Outside of the small number of patients and limited follow-up, other limitations that should be noted include this being a retrospective study subject to selection biases that may confound interpretation of the efficacy of these treatments together. The patients in this study were highly heterogeneous in their radiation regimens, disease stage, degree of liver dysfunction, and sequencing of atezolizumab and bevacizumab in relation to RT, which may dilute specific conclusions. Longer follow-up would better elucidate the radiographic outcomes of irradiated lesions, where local control of the irradiated tumors was noted to be excellent. However, in most patients receiving systemic therapy for HCC, local control is not the main driver of mortality. Additionally, a third of the patients in this study received other therapies before undergoing treatment with atezolizumab plus bevacizumab. This may actually be more faithful to clinical practice, where paradigm shifts in management may be translated to heavily pretreated patients as salvage therapies as opposed to intended frontline incorporation. Ultimately, the high-risk features of this cohort help explain the poor survival in this cohort since both RT and atezolizumab plus bevacizumab may have been introduced later in the disease course in the context of more advanced burden of cancer, with more advanced Child-Pugh B cirrhosis and the majority of the patients having PVTT.
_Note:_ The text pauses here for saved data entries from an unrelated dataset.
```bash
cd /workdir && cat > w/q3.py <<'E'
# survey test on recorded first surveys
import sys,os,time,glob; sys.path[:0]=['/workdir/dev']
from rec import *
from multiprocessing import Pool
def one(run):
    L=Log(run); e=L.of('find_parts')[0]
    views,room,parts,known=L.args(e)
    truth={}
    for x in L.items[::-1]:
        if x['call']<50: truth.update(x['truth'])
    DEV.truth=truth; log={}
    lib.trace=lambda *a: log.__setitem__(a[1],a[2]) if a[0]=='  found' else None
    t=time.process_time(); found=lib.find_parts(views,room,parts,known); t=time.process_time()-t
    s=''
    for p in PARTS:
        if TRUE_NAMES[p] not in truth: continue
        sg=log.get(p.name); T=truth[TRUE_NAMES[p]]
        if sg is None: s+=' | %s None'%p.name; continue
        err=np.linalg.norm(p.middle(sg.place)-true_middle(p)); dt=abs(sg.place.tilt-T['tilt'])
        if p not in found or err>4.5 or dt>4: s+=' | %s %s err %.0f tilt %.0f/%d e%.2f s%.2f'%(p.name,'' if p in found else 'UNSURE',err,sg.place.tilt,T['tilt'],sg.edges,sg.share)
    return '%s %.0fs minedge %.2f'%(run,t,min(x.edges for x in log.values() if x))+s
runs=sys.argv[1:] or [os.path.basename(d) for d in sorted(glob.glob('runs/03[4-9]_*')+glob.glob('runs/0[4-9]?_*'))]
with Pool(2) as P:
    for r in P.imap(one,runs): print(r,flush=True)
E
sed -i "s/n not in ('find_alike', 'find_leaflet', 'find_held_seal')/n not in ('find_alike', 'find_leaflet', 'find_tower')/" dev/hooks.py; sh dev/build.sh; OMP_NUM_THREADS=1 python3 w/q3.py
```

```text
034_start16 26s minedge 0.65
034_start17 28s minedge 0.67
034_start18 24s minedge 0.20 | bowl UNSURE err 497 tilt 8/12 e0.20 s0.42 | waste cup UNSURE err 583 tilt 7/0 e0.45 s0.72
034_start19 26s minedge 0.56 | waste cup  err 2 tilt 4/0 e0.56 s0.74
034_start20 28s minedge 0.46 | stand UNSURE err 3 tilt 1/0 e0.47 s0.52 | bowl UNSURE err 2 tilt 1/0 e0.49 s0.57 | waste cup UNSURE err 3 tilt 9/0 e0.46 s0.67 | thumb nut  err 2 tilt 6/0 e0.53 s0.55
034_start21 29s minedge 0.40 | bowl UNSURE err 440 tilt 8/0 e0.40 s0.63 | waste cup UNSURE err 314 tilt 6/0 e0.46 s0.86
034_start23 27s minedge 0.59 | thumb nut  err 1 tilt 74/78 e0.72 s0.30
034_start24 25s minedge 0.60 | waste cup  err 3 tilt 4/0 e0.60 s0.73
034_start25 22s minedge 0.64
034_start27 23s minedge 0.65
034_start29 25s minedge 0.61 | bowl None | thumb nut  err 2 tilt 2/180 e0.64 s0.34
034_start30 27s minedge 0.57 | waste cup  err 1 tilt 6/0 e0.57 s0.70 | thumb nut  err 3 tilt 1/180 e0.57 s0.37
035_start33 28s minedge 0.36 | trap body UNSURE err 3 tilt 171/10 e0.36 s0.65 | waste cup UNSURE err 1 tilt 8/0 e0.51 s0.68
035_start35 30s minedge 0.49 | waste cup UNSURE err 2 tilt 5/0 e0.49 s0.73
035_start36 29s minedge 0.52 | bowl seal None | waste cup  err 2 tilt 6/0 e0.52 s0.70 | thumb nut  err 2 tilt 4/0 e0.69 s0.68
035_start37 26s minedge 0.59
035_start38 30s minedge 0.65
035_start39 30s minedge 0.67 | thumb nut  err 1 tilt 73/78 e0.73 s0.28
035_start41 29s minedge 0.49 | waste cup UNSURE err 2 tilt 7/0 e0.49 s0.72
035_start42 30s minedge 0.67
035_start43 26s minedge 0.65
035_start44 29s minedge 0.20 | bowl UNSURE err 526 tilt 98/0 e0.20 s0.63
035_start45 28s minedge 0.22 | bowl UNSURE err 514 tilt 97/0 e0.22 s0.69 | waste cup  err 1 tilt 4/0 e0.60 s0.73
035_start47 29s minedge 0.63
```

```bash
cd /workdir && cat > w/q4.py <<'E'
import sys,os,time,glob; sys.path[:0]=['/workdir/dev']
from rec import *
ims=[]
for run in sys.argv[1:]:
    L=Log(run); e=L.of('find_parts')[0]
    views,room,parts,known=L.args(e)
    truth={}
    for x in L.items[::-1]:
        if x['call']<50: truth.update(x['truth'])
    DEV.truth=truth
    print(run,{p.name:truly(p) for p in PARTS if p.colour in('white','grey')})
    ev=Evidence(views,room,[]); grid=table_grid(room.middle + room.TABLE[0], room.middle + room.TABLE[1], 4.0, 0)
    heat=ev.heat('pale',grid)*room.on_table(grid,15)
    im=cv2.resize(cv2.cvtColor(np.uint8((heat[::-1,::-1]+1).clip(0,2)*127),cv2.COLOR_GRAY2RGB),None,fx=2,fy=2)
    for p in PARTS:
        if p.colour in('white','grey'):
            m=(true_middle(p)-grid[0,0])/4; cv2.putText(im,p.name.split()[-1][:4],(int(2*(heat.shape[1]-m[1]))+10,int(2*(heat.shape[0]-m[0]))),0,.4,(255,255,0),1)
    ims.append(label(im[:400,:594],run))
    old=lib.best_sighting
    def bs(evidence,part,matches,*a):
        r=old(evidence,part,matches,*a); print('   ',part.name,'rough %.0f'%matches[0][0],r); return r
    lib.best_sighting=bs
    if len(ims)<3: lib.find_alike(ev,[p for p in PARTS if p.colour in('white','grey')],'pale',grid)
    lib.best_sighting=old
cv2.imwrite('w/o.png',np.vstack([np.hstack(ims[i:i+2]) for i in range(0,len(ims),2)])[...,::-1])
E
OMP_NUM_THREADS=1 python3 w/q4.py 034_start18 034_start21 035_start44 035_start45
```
From our findings, practitioners can feel more confident that RT is an acceptable concurrent or immediate adjuvant modality in patients receiving atezolizumab plus bevacizumab. In fact, this approach may be advantageous if the hastened pace of recovery of lymphopenia is extrapolated to indicate a more favorable disease course. Confirmation of this suggestion in future prospective studies as a biomarker for prognostic outcome may be particularly provocative. Prior to the landmark adoption of atezolizumab plus bevacizumab as the new standard of care for HCC, the Phase III trial RTOG 1112 was examining the efficacy and safety of sorafenib ± SBRT for patients with HCC. These results would have supplied evidence regarding the utility and indications for combined modality therapy for this disease. However, with the trial now closed and overhaul of sorafenib by atezolizumab plus bevacizumab as the new standard of care, results from RTOG 1112 may be challenging to interpret. Currently, the ongoing single-center, single-arm pilot study NCT04857684 is designed to evaluate the safety and tolerability of neoadjuvant RT plus atezolizumab and bevacizumab in patients with treatment-naïve resectable HCC, with secondary outcomes including response rates, surgical success, and survival. This will further provide clarity regarding the value of radiation therapy in the management of HCC in the context of modern doublet immunotherapy-antiangiogenic therapy combinations.

5. Conclusions

Liver directed RT may be utilized in well-selected patients with HCC, including those with PVTT related to tumor progression, for the purpose of improving local control and decreasing morbidity by avoiding central liver obstructive complications. With the adoption of atezolizumab plus bevacizumab as the frontline standard of care for the treatment of patients with unresectable or metastatic HCC, it is important to assess the safety and outcomes of combined modality therapy with liver-directed RT. In this first reported experience of HCC patients treated with RT in the context of modern systemic therapy with atezolizumab plus bevacizumab, combination therapy does not potentiate liver decompensation, and it appears to be safe and well-tolerated. As a favorable prognosticator, there appears to be a significantly faster recovery of ALC among patients who received RT with atezolizumab plus bevacizumab versus RT without this systemic therapy combination. Confirmation of this suggestion as a biomarker for prognostic outcome in a randomized clinical trial may be insightful.